How does rising atmospheric CO2 affect marine organisms?

Click to locate material archived on our website by topic


Climate Model Inadequacies
Volume 5, Number 41: 9 October 2002

The Earth system - comprising atmosphere, ocean, land, cryosphere and biosphere - is an immensely complex system, involving processes and interactions on a wide range of space- and time-scales. Thus begins the abstract of an enlightening essay on the many shortcomings of today's climate models (O'Neill and Steenman-Clark, 2002) in which the implications of this situation are discussed within the context of developing "reliable numerical models that can be used to predict how the Earth system will evolve and how it will respond to man-made perturbations."  The challenge of this enterprise, as the authors describe it, is truly daunting.

They begin by noting that the system "must be modeled as an interactive whole," and that "because of the complexity of the process and interactions involved, high-performance computing is absolutely essential."  As they go on to elaborate, however, today's climate models are sorely lacking in this "absolutely essential" characteristic, as they are also deficient in many other important properties, which clearly implies that even our best climate models are not yet up to the task required of them, i.e., accurately predicting the future evolution of earth's climate.
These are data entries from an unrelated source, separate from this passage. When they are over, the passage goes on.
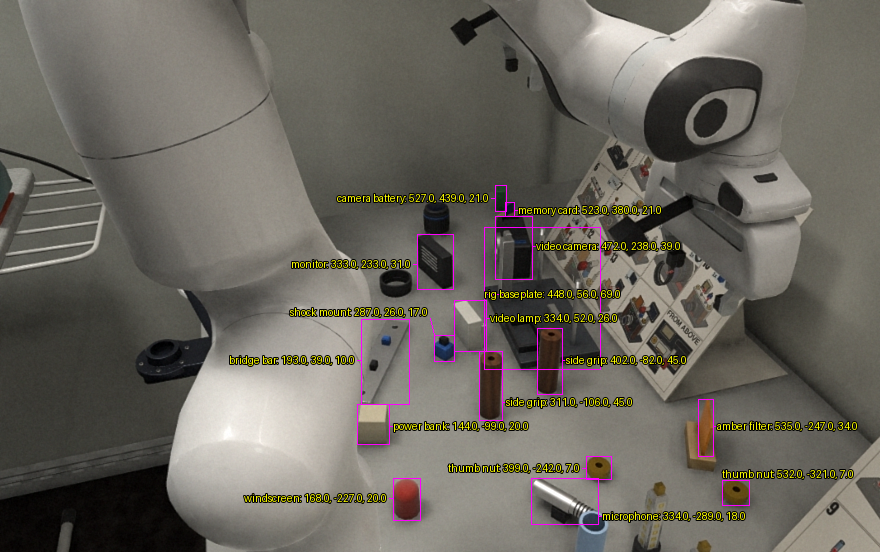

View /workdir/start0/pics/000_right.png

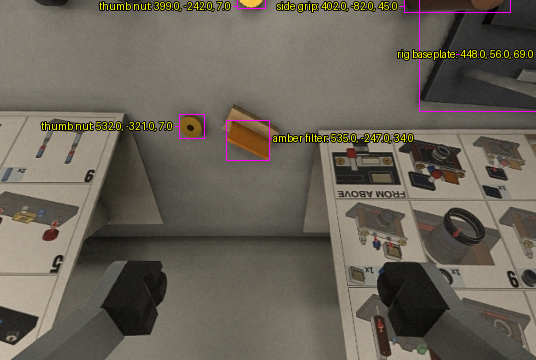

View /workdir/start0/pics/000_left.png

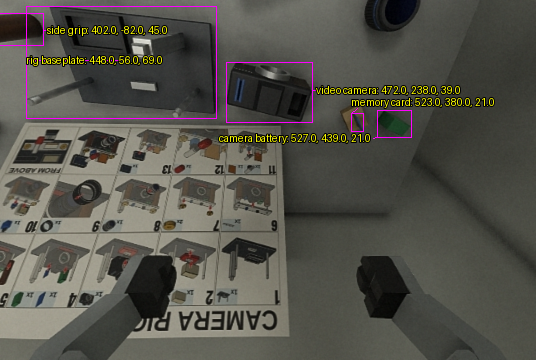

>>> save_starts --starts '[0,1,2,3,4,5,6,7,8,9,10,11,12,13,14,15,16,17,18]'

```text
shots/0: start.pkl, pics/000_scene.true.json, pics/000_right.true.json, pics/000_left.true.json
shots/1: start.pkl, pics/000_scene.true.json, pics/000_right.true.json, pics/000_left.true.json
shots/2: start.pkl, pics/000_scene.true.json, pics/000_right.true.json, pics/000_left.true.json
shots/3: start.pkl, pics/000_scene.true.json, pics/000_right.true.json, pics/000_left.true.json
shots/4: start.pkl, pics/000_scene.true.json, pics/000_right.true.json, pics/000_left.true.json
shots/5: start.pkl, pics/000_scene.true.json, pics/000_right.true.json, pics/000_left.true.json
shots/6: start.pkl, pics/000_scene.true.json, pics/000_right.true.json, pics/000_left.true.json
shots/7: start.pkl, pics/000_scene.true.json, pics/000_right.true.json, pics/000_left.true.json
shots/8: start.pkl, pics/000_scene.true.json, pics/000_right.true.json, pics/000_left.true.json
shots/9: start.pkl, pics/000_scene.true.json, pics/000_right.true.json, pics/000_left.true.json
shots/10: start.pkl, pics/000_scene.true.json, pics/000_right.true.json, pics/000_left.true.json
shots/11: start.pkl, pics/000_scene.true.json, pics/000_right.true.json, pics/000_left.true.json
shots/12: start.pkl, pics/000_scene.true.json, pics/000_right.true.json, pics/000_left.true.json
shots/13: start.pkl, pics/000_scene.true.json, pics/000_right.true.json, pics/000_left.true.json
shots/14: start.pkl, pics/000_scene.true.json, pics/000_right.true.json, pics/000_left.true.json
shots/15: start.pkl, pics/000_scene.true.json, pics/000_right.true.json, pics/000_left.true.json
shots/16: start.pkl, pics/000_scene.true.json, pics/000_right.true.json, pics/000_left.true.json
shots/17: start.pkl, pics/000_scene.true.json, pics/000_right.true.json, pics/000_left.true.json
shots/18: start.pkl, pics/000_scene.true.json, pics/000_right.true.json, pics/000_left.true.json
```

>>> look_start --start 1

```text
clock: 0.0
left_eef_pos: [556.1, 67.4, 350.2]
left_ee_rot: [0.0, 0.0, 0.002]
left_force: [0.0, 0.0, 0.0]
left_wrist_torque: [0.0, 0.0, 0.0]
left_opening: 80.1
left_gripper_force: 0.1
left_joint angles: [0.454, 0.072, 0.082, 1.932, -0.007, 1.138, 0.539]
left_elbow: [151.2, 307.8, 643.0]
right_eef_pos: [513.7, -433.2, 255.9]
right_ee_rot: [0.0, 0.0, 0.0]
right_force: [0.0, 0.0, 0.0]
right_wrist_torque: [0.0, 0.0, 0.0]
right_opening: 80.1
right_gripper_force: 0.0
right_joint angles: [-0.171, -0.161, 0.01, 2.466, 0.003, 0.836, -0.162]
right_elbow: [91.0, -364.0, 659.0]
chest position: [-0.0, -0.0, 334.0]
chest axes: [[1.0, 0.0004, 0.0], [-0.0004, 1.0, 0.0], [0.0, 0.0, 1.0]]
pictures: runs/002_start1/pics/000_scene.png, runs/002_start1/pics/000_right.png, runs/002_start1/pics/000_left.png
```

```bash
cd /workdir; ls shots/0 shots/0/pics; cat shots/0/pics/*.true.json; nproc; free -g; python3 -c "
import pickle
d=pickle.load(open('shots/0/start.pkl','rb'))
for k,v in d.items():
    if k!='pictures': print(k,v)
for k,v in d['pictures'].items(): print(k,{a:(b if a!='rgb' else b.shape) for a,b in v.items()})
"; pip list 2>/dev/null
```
O'Neill and Steenman-Clark note, for example, that there are "considerable gaps in knowledge about the interactions among the sub-systems," and that "current models include only a limited set of the necessary components," which leads us to ask: Are we way off-base in concluding that if today's climate models have "gaps in knowledge" large enough to be described as "considerable," ought not those gaps be filled before one puts much credence in the predictions of the models?  And what about the models possessing a limited set of the necessary components?  Wouldn't one want them to have all of the necessary components before their predictions were deemed correct?

Two examples of the coupling of subsystems that are "poorly treated at present," say O'Neill and Steenman-Clark, are the coupling of changes in atmospheric chemistry with climate and the coupling of the biosphere with climate.  Moreover, they note that "individual subsystems like the atmosphere exhibit enormous complexity in their own right," and that "an increase of high-performance computer power of several orders of magnitude is needed to make significant progress."  This being the case, we again are forced to ask: Are we way off-base in concluding that if we need "several orders of magnitude more computer power" to merely make "progress," is there not a very real likelihood that current climate models are nowhere near being able to produce an accurate description of earth's future climate?

In addition to the maddening complexity of the planet's climate system and the great gaps that exist in our knowledge of its workings, the lack of sufficiently fine spatial resolution is another enormous hurdle that stands in the way of accurate climate change predictions via numerical model calculations.  With respect to the fast and dramatic climate changes that are thought to be linked to similar changes in the thermohaline circulation of the world's oceans, for example, O'Neill and Steenman-Clark say that "predicting rapid change reliably will require coupled models of the atmosphere and ocean with much finer spatial resolution than is used at present."  An "imperative," as they thus put it, is to bring "much greater high-performance computer resources to bear on the problem to allow the Gulf Stream and related circulations to be adequately simulated."  And if that need is truly imperative, as they say, we ask ourselves yet again: Are we way off-base in our belief that this need should be satisfied before we start turning the world's economy upside down in an effort to forestall model-based predictions of catastrophic global warming?

Then there is O'Neill and Steenman-Clark's statement that "it is widely recognized that the representation of convection, clouds and their interactions with radiation is one of the greatest weaknesses of current climate-prediction models," which is also a consequence of insufficiently-fine spatial resolution.  And what is their prescription for solving this problem?  They say that "a major drive in climate modeling must be to reduce the impact of uncertain parameterizations, such as that of convection, by resolving important processes to a greater extent," which clearly requires you-know-what and which prompts us to ask yet one more time: Are we way off base in demanding that the models resolve these processes before we start letting them make our decisions for us?

Of course we're not off-base; our questions and their implied answers are right on the mark.  The nature of the well-chosen words so aptly employed by O'Neill and Steenman-Clark leave no doubt about it - computer modeling of earth's climate, as far as it has come, still has a long, long way to go before it is up to the task of accurately defining future climate.  And until it gets there, the three of us have no intention of letting an inadequately programmed computer usurp the responsibility we have to do our thinking on the vitally important issue of carbon dioxide and global change.  The stakes are just too high.

Sherwood, Keith and Craig Idso

Reference
O'Neill, A. and Steenman-Clark, L.  2002.  The computational challenges of Earth-system science.  Philosophical Transactions of the Royal Society of London, Series A 360: 1267-1275.